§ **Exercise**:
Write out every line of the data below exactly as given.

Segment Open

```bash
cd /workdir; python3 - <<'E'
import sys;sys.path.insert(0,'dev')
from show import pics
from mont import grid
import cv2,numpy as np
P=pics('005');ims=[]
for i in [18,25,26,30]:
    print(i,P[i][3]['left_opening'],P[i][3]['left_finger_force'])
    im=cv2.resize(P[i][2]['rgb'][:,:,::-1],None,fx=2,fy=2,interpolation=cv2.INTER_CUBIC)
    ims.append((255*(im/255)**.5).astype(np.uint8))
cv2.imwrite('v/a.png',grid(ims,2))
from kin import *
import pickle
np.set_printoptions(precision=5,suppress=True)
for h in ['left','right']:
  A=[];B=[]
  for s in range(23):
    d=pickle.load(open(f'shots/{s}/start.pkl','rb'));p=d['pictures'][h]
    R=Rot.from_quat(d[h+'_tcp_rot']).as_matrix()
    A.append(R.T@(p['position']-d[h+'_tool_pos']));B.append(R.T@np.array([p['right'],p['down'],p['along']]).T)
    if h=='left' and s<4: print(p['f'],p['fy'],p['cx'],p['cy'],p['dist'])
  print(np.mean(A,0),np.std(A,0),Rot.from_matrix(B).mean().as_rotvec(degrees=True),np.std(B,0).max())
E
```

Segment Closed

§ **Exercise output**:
```bash
cd /workdir; python3 - <<'E'
import sys;sys.path.insert(0,'dev')
from show import pics
from mont import grid
import cv2,numpy as np
P=pics('005');ims=[]
for i in [18,25,26,30]:
    print(i,P[i][3]['left_opening'],P[i][3]['left_finger_force'])
    im=cv2.resize(P[i][2]['rgb'][:,:,::-1],None,fx=2,fy=2,interpolation=cv2.INTER_CUBIC)
    ims.append((255*(im/255)**.5).astype(np.uint8))
cv2.imwrite('v/a.png',grid(ims,2))
from kin import *
import pickle
np.set_printoptions(precision=5,suppress=True)
for h in ['left','right']:
  A=[];B=[]
  for s in range(23):
    d=pickle.load(open(f'shots/{s}/start.pkl','rb'));p=d['pictures'][h]
    R=Rot.from_quat(d[h+'_tcp_rot']).as_matrix()
    A.append(R.T@(p['position']-d[h+'_tool_pos']));B.append(R.T@np.array([p['right'],p['down'],p['along']]).T)
    if h=='left' and s<4: print(p['f'],p['fy'],p['cx'],p['cy'],p['dist'])
  print(np.mean(A,0),np.std(A,0),Rot.from_matrix(B).mean().as_rotvec(degrees=True),np.std(B,0).max())
E
```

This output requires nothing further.